Ferrin Fraser (May 11, 1903 – April 1, 1969) was an American radio scriptwriter and short story author who collaborated with Frank Buck on radio scripts and five books.

==Education and early career==
Ferrin Fraser was the son of Louis F. Fraser and Martha Fraser. Louis F. Fraser was secretary-treasurer of the Ferrin & Fraser Coal Company in Lockport, New York. Ferrin Fraser's older brother, Carl E. Fraser, born November 25, 1896, became a coal salesman. A member of the Lockport High School Glee Club and the Lockport High School basketball team (1922), Ferrin Fraser was in the Columbia University class of 1927 but did not graduate. His first successful work for radio was "A Piece of String," adapted from the Guy de Maupassant short story. The drama premiered on New York's WABC at 9pm on May 28, 1933. Fraser's books included Lovely ladies: Being the Love Affairs of Ten Women in the Life of a Young Man (1927); The Screaming Portrait (1928); If I Could Fly (1929); and The Passionate Angel (1930).
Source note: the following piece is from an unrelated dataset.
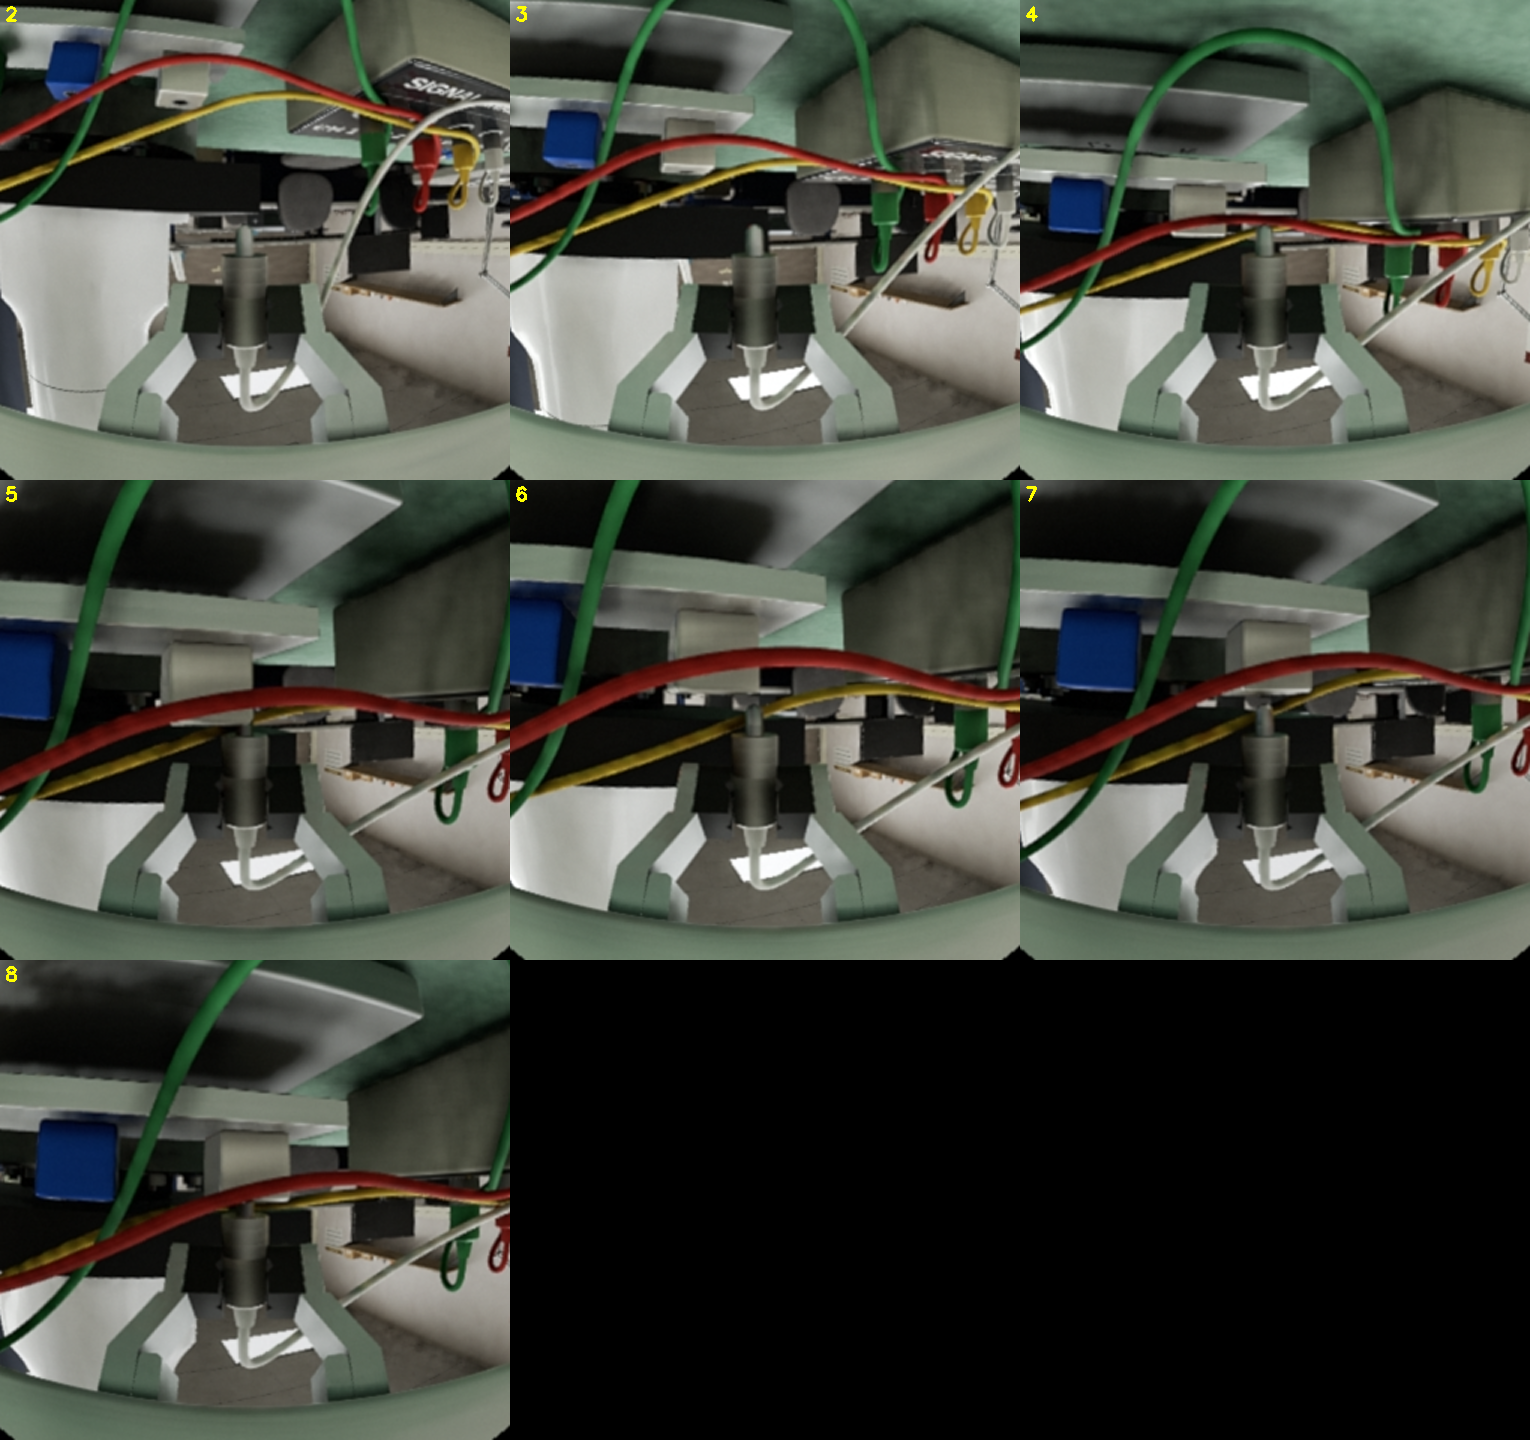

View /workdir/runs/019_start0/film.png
==Collaboration with Frank Buck==
Fraser was co-author of five books with Frank Buck:
- Fang and Claw (1935).
- Novel, Tim Thompson in the Jungle (1935).
- On Jungle Trails (1936), for many years a sixth grade reader in the Texas public schools.
- Buck's autobiography, All In A Lifetime (1941).
- Illustrated children's book, Jungle Animals (1945).

==Radio, movies and television==
Fraser wrote the scripts for Frank Buck's first radio programs, when Buck replaced Amos 'n Andys Freeman Gosden and Charles Correll during their eight-week vacation during 1934.

During the 1930s and 1940s, Fraser was a radio scriptwriter, notably for Little Orphan Annie. Dramatic and thriller programs with scripts by Fraser include Suspense, Lights Out and Nick Carter, Master Detective.
Fraser also wrote the script for the Joan Lowell movie Adventure Girl, and wrote for television during the 1950s.

==Magazines and children's books==
Fraser was the author of more than 500 short stories for magazines, including Argosy, Collier's, Mystery, Real Detective Tales & Mystery Stories and Redbook.
Ferrin and his wife Beatrice Fraser published Bennie, the Bear Who Grew Too Fast (1956), a musical nonsense tale that teaches the names of various stringed instruments and the differences in their sizes and sounds, Arturo and Mr. Bang (1963) and other children's music books.

==Family and later life==
Wife Beatrice Ryan Fraser, an author, composer and church musician, was a graduate of the Eastman School of Music in Rochester and was a featured organist at the Eastman Theater and an organist with the Rochester Philharmonic. She studied in Paris with Nadia Boulanger and Marcel Dupré.